Leaps of Faith
When I departed
the US, I made a personal goal for my trip. I wanted to push myself outside my
comfort zones. I left that goal purposely vague to allow for exploration of
many of my comfort zones and in particular to see which comfort zones could be
pushed upon in this trip. I found that my fear of heights is a comfort zone
that was well suited to be pushed in New Zealand, one of the most
adventurous places in the world.
For the first
few weeks I couldn’t muster the courage, but finally,
about a month in, I forced myself to sign up for the Nevis Swing in Queenstown.
Nevis Swing allows you to ride tandem with one other person and you don’t have
to jump yourself like you would when bungee jumping.
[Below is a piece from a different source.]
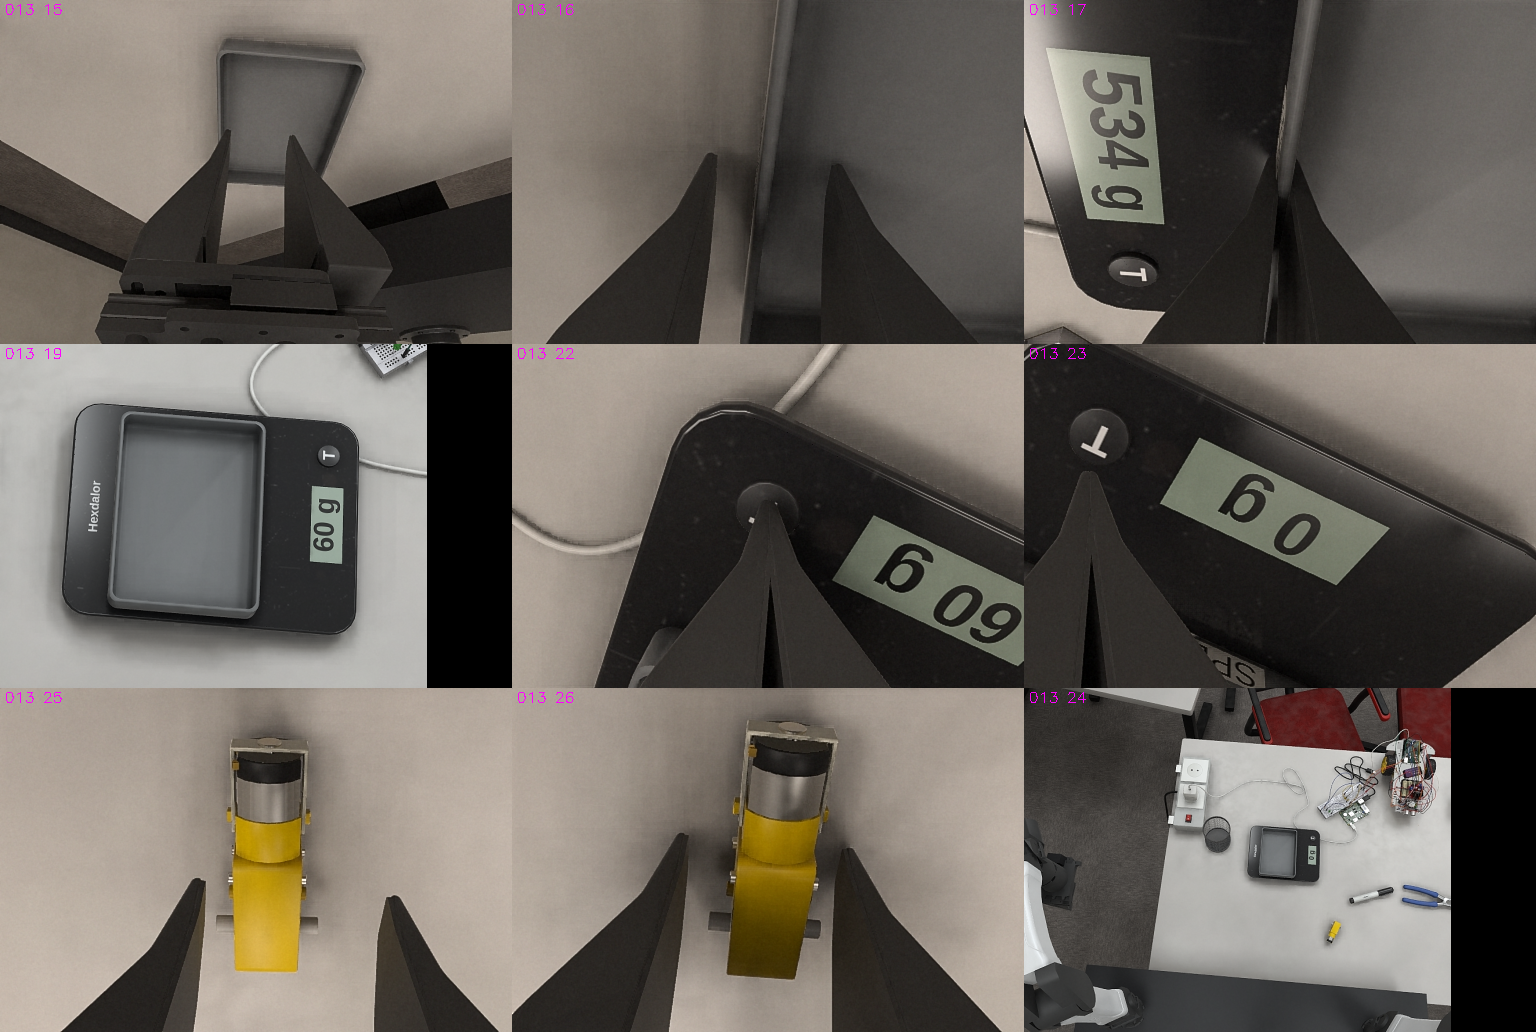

In my mind both of these
increased my odds of following through with the swing. The hours leading up to
the swing were incredibly stressful for me. All I could think about was my
mind-numbing fear of heights and the fact that I was about to fall from an
incredible height. I started to question why I was doing this.
What did I have
to prove to anyone? Truth be told I really don’t need to prove anything to
anyone,
but it is important that I prove to myself that I’m strong enough to do
things that scare me. Life is awash with frightening activities that I most
likely will be forced to encounter at some point. I personally
believe in the power of preparedness for dealing with those future events. Most
likely I will never be forced to jump off of a platform in the future, but if I
can master my fear then I believe that I can do just about anything. This thought process ran through my head as I waited for my turn
and it reminded me why I wanted to do this in the first place, why I made this
goal.
As I got into my
safety straps, I began to laugh nervously. For some reason, this is how my
stress chose to express itself. Ironically despite
my poor mental state at the time, all of my pictures of the Nevis Swing look
like I was having a wonderful time. This made me realize that one of my
strengths in my general life is hiding my emotions. For my future academic and
work life, this is a useful skill to have in order to deal with
situations that I may encounter. The way I summarize the Nevis Swing when asked
is as such: I’m incredibly glad I did it, but I would never do it again. I
learned about myself, my limits, and my abilities by pushing myself that
day, but now I wish to move past those memories of fear to focus on different height
related obstacles. The Nevis Swing will forever have fearful ties associated
with it for me personally; therefore, I believe that to promote maximum growth
I must move on to new conquests.
My next conquest
I found on my last day in Wellington. Down in the Wellington Harbor, a metal
staircase is set up for people to jump off into the ocean water below. Although
the distance is much shorter than the Nevis Swing, there are no ropes involved.
I felt much more prepared to approach this after tackling the Nevis Swing. My
attitude this time around towards the height was far less mind-numbing although
still quite fearful. I felt fairly confident in my abilities to do the jump
until I climbed up the stairs to the top. At the top, I could do was look down
frozen in fear. By the time that I had climbed the stairs, a large crowd had
gathered below meaning that I had to either face my fear to jump or face my
fear to let people down. I really did think that I was going to let down a
crowd of 40-50 people and not do the jump after deliberating for several
minutes. However, Kyle, a student on this program, came to my rescue and had
the entire group do a countdown for me. With their support, I was able to force
myself to jump.
This experience
was very different from the Nevis Swing for me since it ended up being a less
solitary and introspective activity. Jumping from the platform made me realize
how important support from others is when confronting fears. I
like to only be able to rely on my own abilities and instincts, but no one is
strong enough to deal with everything on their own. I’m very thankful that I
have friends here and at home who can push me and help me deal with my own
fears. Going back to the US in a couple of weeks, I feel that I have pushed the
walls of my comfort zone back and allowed more experience in which I look
forward to exploring on my own soil.